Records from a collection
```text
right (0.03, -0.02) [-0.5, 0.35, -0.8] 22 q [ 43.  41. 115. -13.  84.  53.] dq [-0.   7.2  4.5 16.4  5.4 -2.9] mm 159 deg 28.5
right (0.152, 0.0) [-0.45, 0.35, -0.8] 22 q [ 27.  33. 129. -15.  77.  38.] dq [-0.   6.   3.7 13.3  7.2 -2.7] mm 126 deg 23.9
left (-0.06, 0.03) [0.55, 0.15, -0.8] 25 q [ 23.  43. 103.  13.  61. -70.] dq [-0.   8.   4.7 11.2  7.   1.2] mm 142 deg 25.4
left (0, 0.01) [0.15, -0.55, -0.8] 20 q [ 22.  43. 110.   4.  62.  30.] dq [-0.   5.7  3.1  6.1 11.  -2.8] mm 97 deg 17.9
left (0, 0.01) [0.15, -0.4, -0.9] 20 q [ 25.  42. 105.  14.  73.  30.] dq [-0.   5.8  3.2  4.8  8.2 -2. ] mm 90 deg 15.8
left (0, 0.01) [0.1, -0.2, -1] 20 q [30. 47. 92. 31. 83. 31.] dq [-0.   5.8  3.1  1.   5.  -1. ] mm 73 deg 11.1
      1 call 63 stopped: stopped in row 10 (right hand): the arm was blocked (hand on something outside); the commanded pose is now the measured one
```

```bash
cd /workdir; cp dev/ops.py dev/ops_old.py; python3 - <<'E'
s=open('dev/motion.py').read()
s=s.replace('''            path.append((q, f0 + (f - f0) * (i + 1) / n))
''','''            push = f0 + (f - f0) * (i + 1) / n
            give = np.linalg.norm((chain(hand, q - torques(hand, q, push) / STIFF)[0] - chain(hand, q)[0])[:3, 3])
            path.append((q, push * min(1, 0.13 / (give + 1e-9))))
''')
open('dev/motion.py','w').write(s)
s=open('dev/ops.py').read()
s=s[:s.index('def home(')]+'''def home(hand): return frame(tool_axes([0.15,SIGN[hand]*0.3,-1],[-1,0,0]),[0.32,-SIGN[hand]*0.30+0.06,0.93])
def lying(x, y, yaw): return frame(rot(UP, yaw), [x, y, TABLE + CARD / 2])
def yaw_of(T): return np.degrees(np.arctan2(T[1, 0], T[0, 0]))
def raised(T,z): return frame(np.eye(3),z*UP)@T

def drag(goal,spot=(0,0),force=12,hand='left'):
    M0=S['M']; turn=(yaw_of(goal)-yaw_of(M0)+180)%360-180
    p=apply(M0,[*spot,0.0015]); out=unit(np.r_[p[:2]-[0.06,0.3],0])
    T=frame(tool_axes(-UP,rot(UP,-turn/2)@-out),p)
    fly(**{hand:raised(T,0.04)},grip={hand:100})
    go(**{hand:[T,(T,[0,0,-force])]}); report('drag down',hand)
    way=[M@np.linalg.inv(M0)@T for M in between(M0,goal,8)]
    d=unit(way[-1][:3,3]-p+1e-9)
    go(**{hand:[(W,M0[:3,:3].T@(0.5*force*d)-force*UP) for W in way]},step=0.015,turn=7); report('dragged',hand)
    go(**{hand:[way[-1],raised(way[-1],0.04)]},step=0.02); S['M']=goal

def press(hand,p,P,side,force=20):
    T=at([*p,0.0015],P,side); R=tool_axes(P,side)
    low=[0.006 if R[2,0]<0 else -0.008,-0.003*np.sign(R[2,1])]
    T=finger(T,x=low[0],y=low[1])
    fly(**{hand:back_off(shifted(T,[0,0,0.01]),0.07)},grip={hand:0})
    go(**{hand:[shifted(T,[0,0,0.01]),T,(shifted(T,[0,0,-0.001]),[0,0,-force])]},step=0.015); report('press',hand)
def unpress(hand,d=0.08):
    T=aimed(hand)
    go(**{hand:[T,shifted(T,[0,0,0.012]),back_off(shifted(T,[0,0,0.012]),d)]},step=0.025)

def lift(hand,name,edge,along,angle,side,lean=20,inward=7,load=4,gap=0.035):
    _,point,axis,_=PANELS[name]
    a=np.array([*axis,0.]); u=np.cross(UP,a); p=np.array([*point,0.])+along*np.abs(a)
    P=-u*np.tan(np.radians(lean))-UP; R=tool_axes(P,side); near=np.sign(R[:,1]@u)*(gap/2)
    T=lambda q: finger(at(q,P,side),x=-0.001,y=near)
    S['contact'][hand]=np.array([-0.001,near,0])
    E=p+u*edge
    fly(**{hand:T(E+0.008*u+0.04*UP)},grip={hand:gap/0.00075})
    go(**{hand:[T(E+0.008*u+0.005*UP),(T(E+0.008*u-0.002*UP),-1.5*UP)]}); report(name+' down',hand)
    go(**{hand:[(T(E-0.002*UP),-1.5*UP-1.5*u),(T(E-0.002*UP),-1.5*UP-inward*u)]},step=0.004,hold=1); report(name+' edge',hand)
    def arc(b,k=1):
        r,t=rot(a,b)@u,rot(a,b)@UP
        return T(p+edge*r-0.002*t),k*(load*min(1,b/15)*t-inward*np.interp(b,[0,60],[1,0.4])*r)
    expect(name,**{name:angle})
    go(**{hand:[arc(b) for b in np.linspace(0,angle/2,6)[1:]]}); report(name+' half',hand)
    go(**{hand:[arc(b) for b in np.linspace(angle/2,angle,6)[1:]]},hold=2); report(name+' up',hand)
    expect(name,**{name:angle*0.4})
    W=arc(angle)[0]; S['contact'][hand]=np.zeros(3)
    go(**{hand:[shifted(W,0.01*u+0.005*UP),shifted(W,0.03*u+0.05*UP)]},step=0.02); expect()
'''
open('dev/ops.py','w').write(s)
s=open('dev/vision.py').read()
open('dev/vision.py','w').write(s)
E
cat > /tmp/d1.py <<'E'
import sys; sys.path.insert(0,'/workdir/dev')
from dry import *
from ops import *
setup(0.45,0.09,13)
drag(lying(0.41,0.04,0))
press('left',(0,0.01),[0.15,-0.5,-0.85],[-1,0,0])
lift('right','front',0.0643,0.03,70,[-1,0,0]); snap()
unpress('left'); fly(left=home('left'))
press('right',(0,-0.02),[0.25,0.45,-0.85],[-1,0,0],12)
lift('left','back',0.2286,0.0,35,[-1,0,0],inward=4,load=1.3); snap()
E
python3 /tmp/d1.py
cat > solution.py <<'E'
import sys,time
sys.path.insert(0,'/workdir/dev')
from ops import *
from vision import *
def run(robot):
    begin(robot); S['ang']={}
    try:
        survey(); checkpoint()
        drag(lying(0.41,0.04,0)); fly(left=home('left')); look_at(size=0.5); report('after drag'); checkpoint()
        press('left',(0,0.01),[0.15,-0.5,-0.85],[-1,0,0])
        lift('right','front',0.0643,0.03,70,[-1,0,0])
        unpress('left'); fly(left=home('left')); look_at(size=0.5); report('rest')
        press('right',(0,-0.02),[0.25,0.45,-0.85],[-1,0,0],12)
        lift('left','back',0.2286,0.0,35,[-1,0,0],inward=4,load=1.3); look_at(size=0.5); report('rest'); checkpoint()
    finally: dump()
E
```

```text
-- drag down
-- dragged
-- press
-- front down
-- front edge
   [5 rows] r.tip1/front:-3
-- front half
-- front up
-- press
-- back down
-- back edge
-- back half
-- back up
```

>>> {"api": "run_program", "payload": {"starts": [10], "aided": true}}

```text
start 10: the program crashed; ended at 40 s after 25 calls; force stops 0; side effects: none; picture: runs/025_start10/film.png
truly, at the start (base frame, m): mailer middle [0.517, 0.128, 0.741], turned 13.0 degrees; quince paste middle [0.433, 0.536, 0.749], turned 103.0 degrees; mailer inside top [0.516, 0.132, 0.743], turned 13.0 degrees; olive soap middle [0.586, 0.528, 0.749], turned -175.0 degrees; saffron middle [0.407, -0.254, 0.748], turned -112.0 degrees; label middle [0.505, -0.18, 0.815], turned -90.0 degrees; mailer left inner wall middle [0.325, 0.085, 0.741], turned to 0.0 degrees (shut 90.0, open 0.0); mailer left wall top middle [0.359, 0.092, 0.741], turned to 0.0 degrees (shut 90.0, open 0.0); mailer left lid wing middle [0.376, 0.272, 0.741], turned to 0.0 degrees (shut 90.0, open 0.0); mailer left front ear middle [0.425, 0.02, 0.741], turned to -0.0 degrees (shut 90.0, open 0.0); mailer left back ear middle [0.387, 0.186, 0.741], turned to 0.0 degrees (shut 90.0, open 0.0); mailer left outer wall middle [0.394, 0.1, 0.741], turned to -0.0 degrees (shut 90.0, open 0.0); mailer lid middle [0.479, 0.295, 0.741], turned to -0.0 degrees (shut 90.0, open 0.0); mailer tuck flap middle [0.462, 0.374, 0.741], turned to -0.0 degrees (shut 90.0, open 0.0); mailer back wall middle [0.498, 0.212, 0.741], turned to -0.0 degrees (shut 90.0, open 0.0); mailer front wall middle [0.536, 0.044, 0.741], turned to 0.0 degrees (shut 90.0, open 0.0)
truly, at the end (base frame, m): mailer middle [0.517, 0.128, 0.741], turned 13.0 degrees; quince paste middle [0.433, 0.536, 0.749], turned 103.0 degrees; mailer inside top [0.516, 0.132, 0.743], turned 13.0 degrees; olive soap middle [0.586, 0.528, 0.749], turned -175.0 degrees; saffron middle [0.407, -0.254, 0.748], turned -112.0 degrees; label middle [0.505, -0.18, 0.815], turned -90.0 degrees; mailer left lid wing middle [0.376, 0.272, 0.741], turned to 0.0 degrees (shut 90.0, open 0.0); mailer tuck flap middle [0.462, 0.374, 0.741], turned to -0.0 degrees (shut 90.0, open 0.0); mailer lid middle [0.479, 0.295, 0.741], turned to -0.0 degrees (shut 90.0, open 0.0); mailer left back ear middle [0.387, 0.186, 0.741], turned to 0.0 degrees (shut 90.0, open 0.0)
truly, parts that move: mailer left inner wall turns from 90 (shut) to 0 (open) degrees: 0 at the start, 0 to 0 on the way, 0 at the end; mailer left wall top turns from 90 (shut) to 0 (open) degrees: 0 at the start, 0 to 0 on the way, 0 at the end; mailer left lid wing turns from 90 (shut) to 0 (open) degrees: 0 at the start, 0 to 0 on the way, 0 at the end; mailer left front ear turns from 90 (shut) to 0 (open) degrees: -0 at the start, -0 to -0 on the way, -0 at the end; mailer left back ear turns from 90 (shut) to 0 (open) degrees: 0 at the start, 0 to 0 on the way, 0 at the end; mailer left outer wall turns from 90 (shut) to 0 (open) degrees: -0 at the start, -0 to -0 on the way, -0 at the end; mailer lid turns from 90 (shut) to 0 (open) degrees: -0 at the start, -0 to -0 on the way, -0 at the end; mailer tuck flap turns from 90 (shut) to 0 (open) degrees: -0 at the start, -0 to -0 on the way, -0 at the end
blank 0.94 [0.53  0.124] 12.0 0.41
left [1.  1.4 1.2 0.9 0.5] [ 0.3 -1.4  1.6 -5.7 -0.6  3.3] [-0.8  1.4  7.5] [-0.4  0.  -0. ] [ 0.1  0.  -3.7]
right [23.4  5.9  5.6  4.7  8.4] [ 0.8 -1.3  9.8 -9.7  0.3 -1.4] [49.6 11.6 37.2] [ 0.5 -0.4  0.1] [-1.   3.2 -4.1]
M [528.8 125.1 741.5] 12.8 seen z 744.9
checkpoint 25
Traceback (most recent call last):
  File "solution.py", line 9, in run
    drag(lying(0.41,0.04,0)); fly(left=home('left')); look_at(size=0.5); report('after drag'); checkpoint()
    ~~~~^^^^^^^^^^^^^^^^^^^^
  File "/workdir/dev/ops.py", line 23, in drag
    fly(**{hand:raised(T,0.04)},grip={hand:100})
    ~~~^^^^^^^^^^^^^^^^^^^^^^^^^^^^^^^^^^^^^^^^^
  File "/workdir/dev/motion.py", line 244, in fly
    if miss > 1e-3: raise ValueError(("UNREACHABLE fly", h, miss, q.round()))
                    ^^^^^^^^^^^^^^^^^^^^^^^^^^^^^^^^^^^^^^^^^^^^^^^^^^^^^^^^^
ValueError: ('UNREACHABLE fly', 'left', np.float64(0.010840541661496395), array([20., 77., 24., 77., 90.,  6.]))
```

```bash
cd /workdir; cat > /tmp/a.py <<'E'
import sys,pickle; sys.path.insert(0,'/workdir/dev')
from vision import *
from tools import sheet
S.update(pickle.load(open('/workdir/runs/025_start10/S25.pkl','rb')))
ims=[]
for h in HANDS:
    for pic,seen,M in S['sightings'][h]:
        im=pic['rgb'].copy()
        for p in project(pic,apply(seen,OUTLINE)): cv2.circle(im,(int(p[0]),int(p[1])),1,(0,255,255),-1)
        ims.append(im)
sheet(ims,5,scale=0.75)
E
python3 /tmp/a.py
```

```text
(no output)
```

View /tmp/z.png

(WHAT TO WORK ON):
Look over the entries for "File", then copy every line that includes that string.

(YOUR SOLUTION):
  File "solution.py", line 9, in run
  File "/workdir/dev/ops.py", line 23, in drag
  File "/workdir/dev/motion.py", line 244, in fly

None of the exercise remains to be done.